I broke the query down to try to explain the logic. (first 2 table statements are your data table samples)
WITH T AS ( -- Sample data
SELECT 30063 AS ID, 'Submitted' as Status
UNION ALL SELECT 30066, 'Submitted'
UNION ALL SELECT 30067, 'Assigned'
UNION ALL SELECT 30068, 'Submitted'
), A AS ( -- Sample data
SELECT 30063 AS ID, 5 AS AgentID, 1 AS IsRejected
UNION ALL SELECT 30063, 2, 0
UNION ALL SELECT 30066, 3, 0
UNION ALL SELECT 30066, 4, 0
UNION ALL SELECT 30067, 1, 0
UNION ALL SELECT 30067, 2, 0
UNION ALL SELECT 30067, 3, 0
), TPres AS ( -- get list of all IDs present in A table.
SELECT DISTINCT A.ID
FROM A
), RejCnt AS ( -- get List of all items with a rejected status
SELECT DISTINCT A.ID
FROM A
WHERE IsRejected=1
)
SELECT T.ID
FROM T
JOIN TPres ON TPres.ID=T.ID -- Filter out where entry for trip is in the other table.
LEFT JOIN RejCnt ON RejCnt.ID=T.ID -- Used to Determine if IsRejected is Zero
WHERE T.Status='Submitted' -- Where status=Submitted
AND RejCnt.ID IS NULL -- Has no rejected entries
This is very simply done with semi-joins (joins that filter rows but do not provide access to data and do not cause duplication of rows). For your first request, here is an anti-semi-join:
SELECT T.*
FROM
dbo.Trip T
WHERE
T.Status = 'SUBMITTED'
AND NOT EXISTS (
SELECT *
FROM dbo.AgentTripAssignment AT
WHERE
T.ID = AT.TripId
AND AT.IsRejected = 1
)
;
See a Live Demo at SQL Fiddle
This is very simply read as, "show me all rows from table Trip where no matching row (based on ID) exists in table AgentTripAssignment that has IsRejected = 1".

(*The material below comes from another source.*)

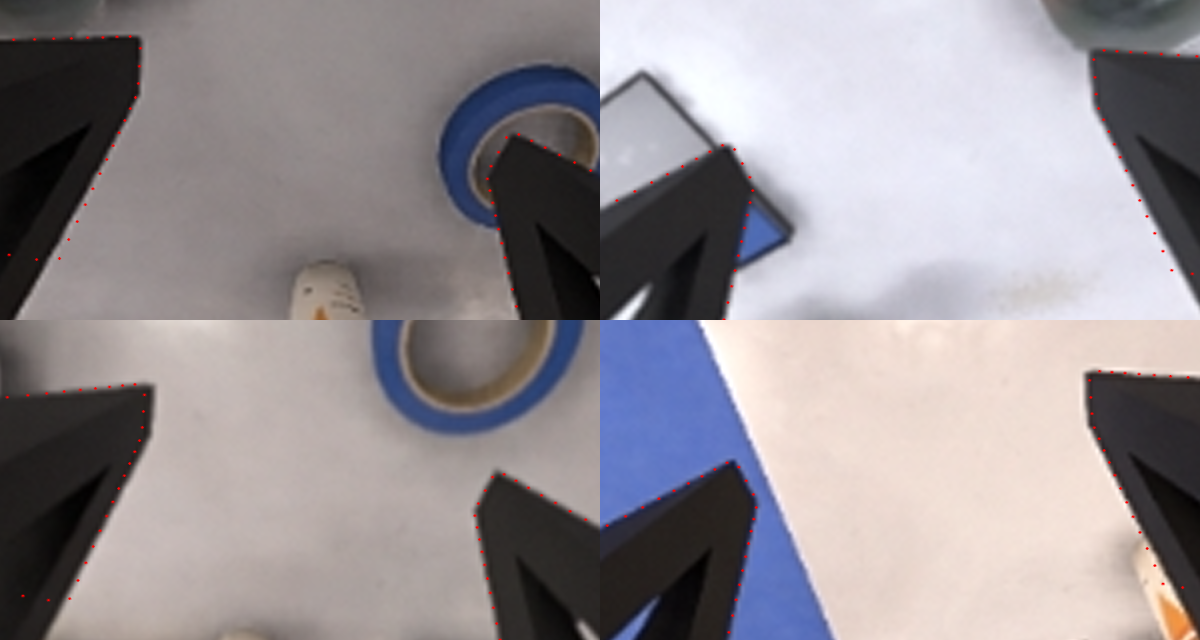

For your second query, it is almost exactly the same, simply change AND NOT EXISTS to EXISTS: "show all rows from table Trip where at least one matching row (based on ID) exists in table AgentTripAssignment that has IsRejected = 1".
The reason I prefer the EXISTS semi-join syntax is that it can often be better performance, depending on the exact indexes. It also helps database developers think in ways that I think are beneficial. It also has the benefit of not having to tack on a DISTINCT to fix duplication, and it avoids the problems of an aggregate method by allowing you to return all rows from the desired table (when a GROUP BY would have to contain all the columns in the table).